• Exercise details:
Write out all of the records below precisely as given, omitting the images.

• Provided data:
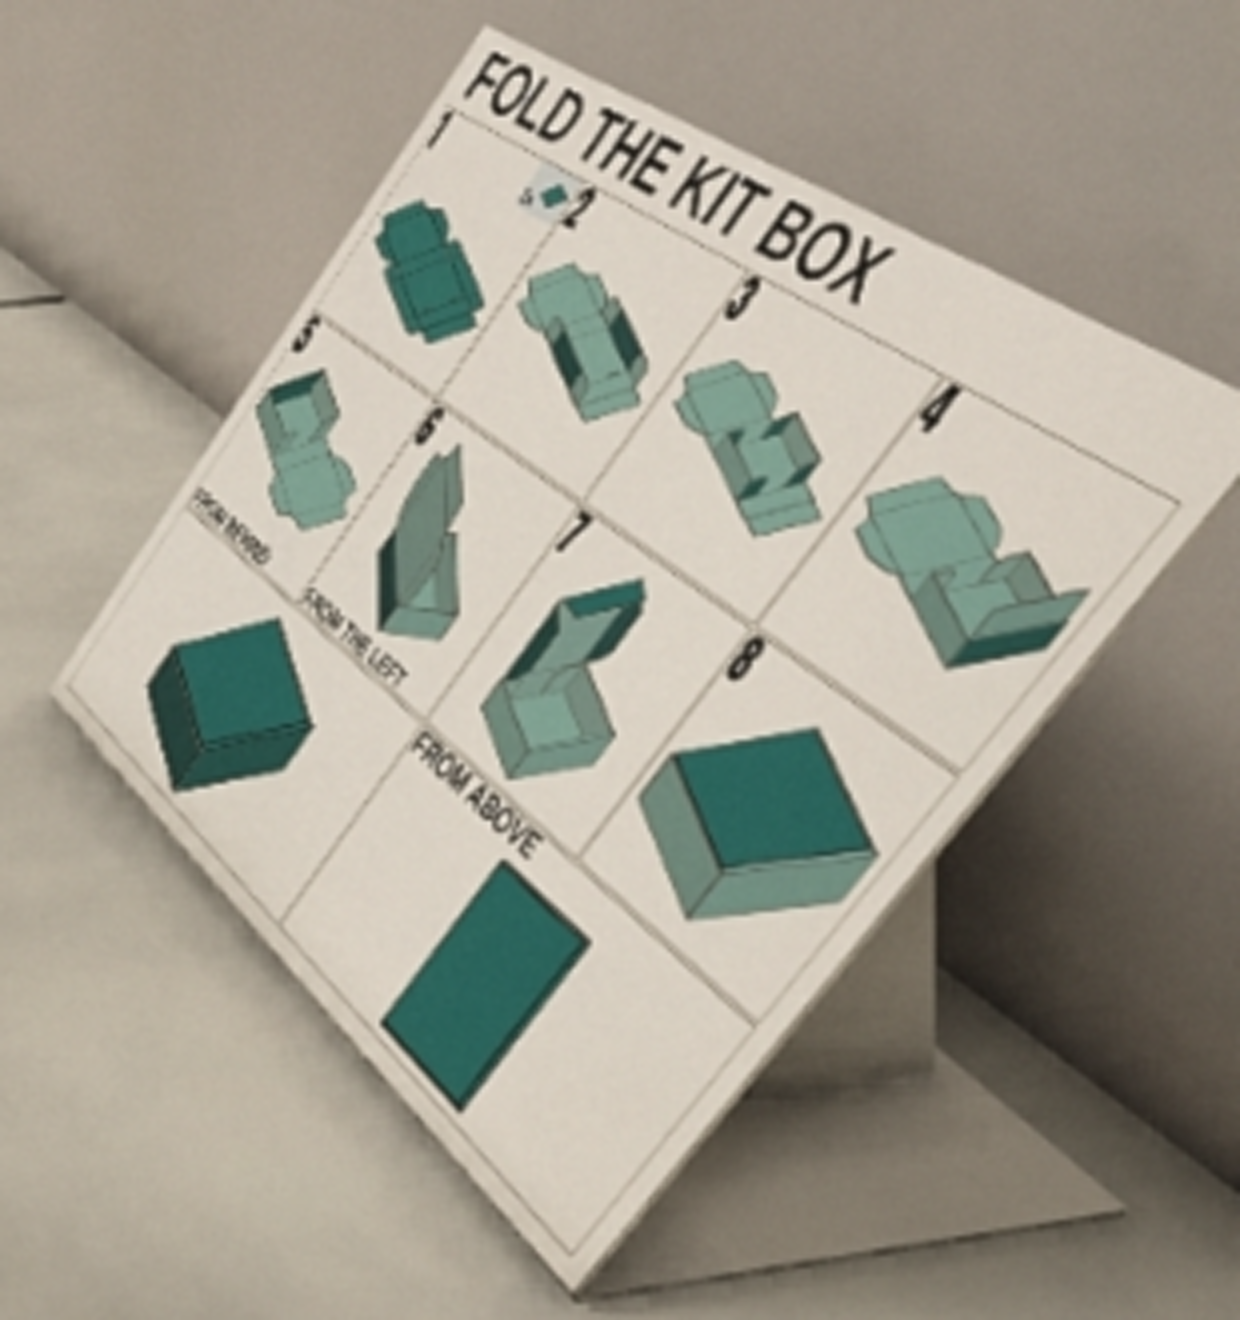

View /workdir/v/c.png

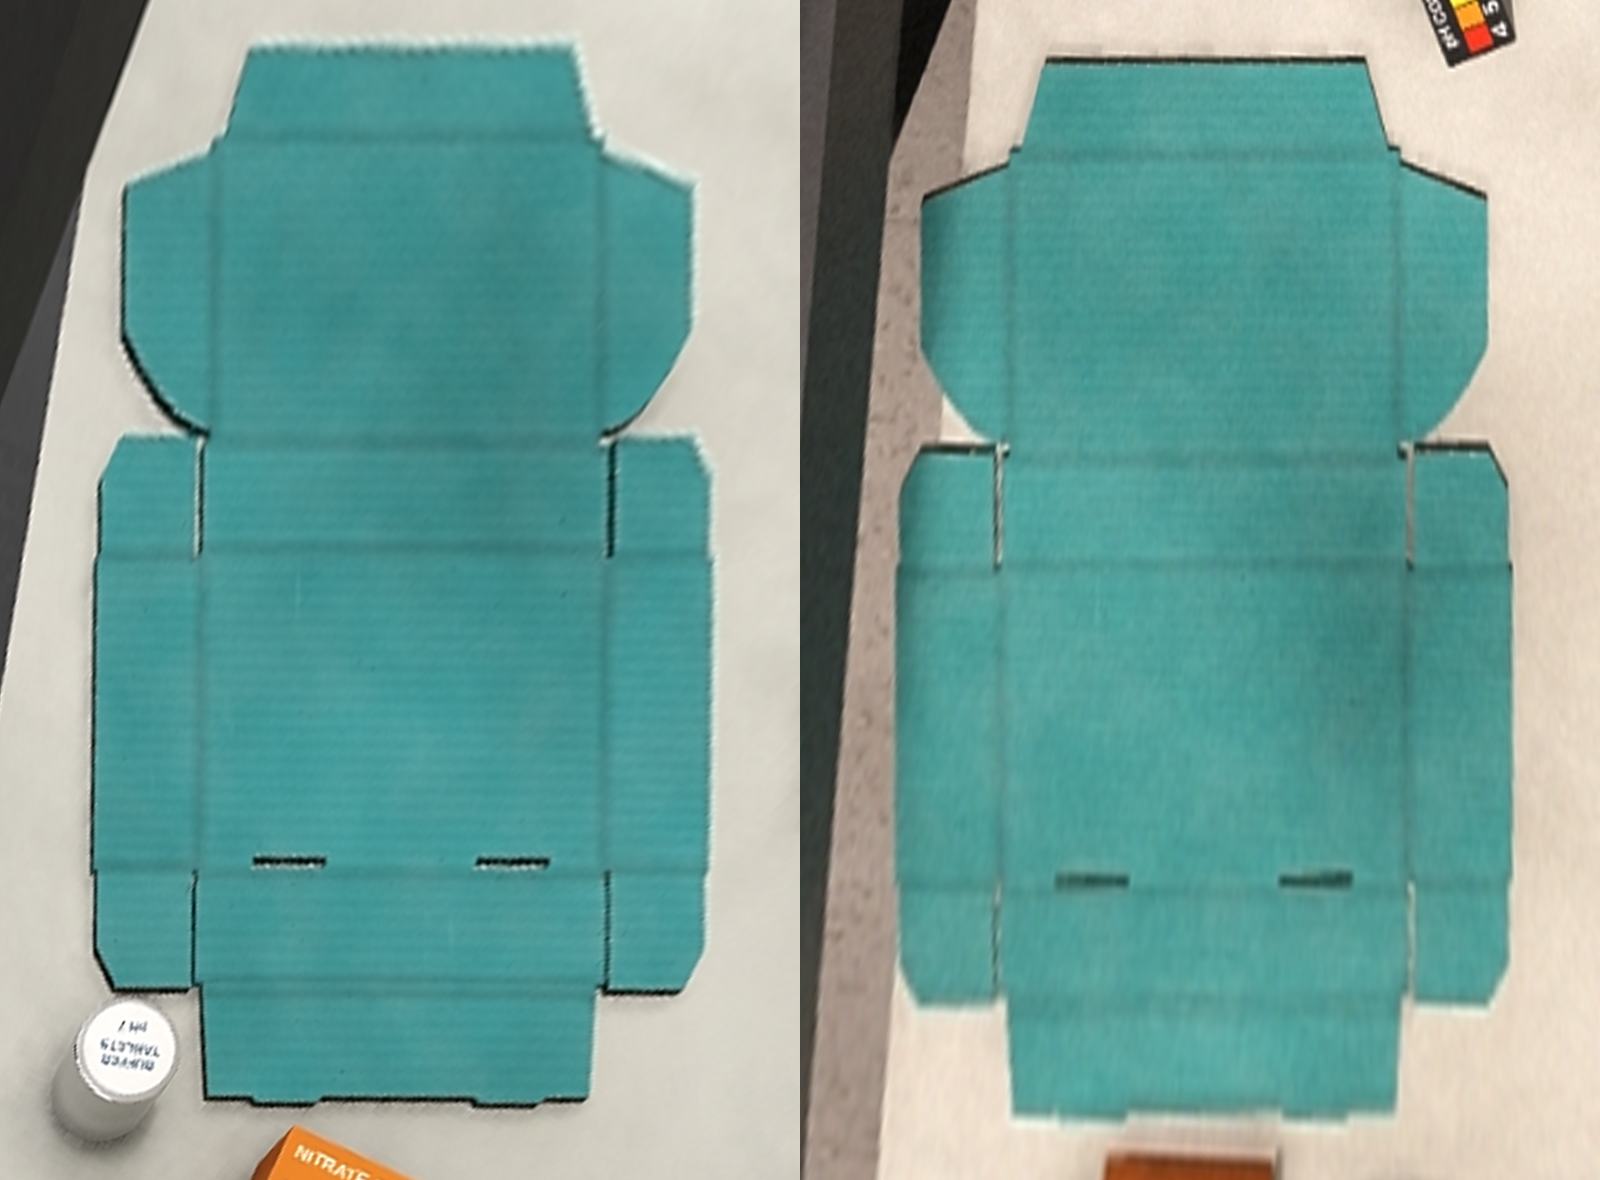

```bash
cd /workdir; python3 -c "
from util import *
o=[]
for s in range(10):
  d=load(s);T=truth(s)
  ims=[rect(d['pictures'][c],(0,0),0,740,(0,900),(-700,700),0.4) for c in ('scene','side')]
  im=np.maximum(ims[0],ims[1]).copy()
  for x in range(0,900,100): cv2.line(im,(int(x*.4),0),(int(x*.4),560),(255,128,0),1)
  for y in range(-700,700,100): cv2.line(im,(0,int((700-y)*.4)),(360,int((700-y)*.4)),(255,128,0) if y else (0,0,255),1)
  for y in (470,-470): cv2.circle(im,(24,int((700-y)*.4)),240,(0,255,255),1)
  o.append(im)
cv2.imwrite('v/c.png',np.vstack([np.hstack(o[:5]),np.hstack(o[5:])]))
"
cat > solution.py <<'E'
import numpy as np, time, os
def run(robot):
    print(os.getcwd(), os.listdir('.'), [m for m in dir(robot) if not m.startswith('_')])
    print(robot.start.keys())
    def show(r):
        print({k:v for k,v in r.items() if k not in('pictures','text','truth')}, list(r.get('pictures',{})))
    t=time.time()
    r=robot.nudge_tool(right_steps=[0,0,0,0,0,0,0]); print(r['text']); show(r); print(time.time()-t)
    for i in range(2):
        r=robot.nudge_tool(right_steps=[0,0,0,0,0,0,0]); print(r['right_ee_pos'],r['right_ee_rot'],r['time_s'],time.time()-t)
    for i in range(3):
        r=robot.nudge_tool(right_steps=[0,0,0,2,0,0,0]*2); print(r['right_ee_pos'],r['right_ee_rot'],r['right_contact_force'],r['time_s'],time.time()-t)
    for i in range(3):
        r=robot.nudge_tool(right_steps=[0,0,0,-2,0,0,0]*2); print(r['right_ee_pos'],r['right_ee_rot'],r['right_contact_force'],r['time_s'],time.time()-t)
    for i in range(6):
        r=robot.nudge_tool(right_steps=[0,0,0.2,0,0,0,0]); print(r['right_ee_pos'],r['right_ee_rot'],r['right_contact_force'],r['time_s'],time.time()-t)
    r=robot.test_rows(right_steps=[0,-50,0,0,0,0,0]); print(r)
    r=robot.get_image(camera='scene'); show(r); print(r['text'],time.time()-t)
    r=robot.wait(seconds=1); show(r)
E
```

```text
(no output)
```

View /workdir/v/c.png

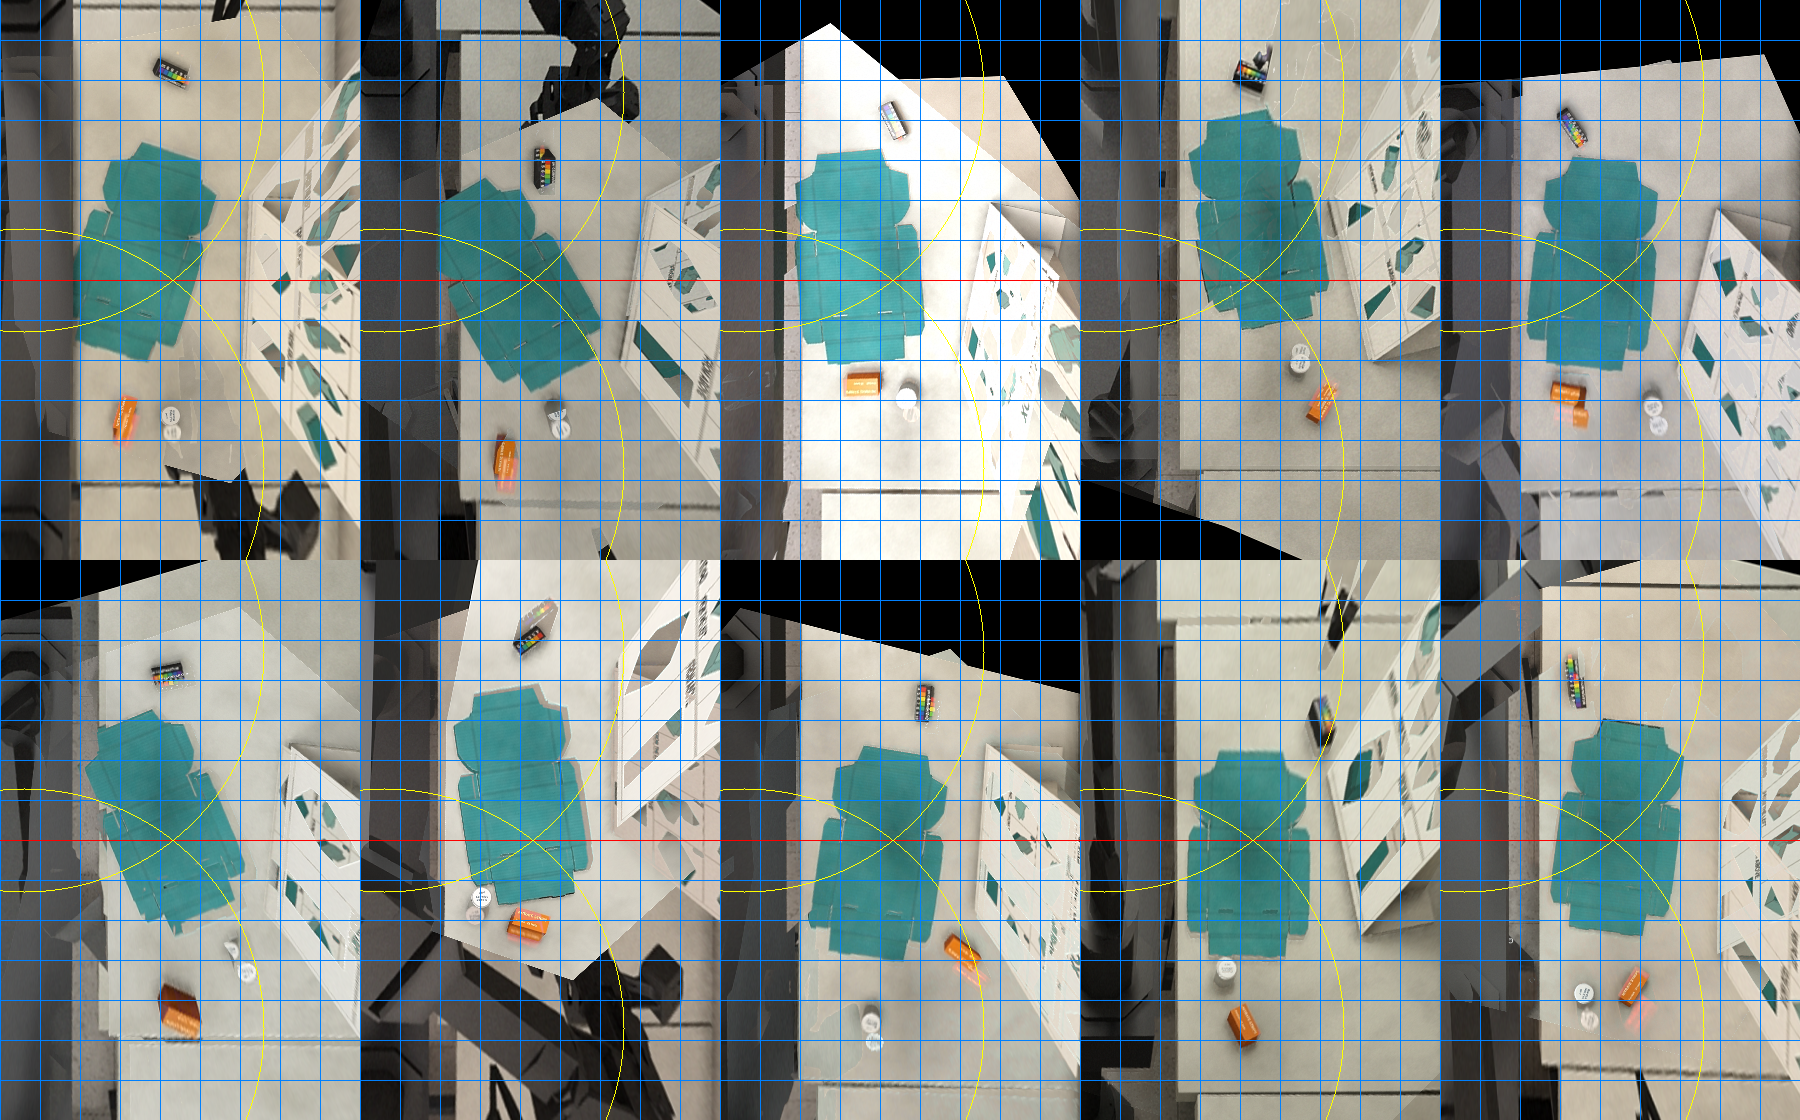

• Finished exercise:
View /workdir/v/c.png


```bash
cd /workdir; python3 -c "
from util import *
o=[]
for s in range(10):
  d=load(s);T=truth(s)
  ims=[rect(d['pictures'][c],(0,0),0,740,(0,900),(-700,700),0.4) for c in ('scene','side')]
  im=np.maximum(ims[0],ims[1]).copy()
  for x in range(0,900,100): cv2.line(im,(int(x*.4),0),(int(x*.4),560),(255,128,0),1)
  for y in range(-700,700,100): cv2.line(im,(0,int((700-y)*.4)),(360,int((700-y)*.4)),(255,128,0) if y else (0,0,255),1)
  for y in (470,-470): cv2.circle(im,(24,int((700-y)*.4)),240,(0,255,255),1)
  o.append(im)
cv2.imwrite('v/c.png',np.vstack([np.hstack(o[:5]),np.hstack(o[5:])]))
"
cat > solution.py <<'E'
import numpy as np, time, os
def run(robot):
    print(os.getcwd(), os.listdir('.'), [m for m in dir(robot) if not m.startswith('_')])
    print(robot.start.keys())
    def show(r):
        print({k:v for k,v in r.items() if k not in('pictures','text','truth')}, list(r.get('pictures',{})))
    t=time.time()
    r=robot.nudge_tool(right_steps=[0,0,0,0,0,0,0]); print(r['text']); show(r); print(time.time()-t)
    for i in range(2):
        r=robot.nudge_tool(right_steps=[0,0,0,0,0,0,0]); print(r['right_ee_pos'],r['right_ee_rot'],r['time_s'],time.time()-t)
    for i in range(3):
        r=robot.nudge_tool(right_steps=[0,0,0,2,0,0,0]*2); print(r['right_ee_pos'],r['right_ee_rot'],r['right_contact_force'],r['time_s'],time.time()-t)
    for i in range(3):
        r=robot.nudge_tool(right_steps=[0,0,0,-2,0,0,0]*2); print(r['right_ee_pos'],r['right_ee_rot'],r['right_contact_force'],r['time_s'],time.time()-t)
    for i in range(6):
        r=robot.nudge_tool(right_steps=[0,0,0.2,0,0,0,0]); print(r['right_ee_pos'],r['right_ee_rot'],r['right_contact_force'],r['time_s'],time.time()-t)
    r=robot.test_rows(right_steps=[0,-50,0,0,0,0,0]); print(r)
    r=robot.get_image(camera='scene'); show(r); print(r['text'],time.time()-t)
    r=robot.wait(seconds=1); show(r)
E
```

```text
(no output)
```

View /workdir/v/c.png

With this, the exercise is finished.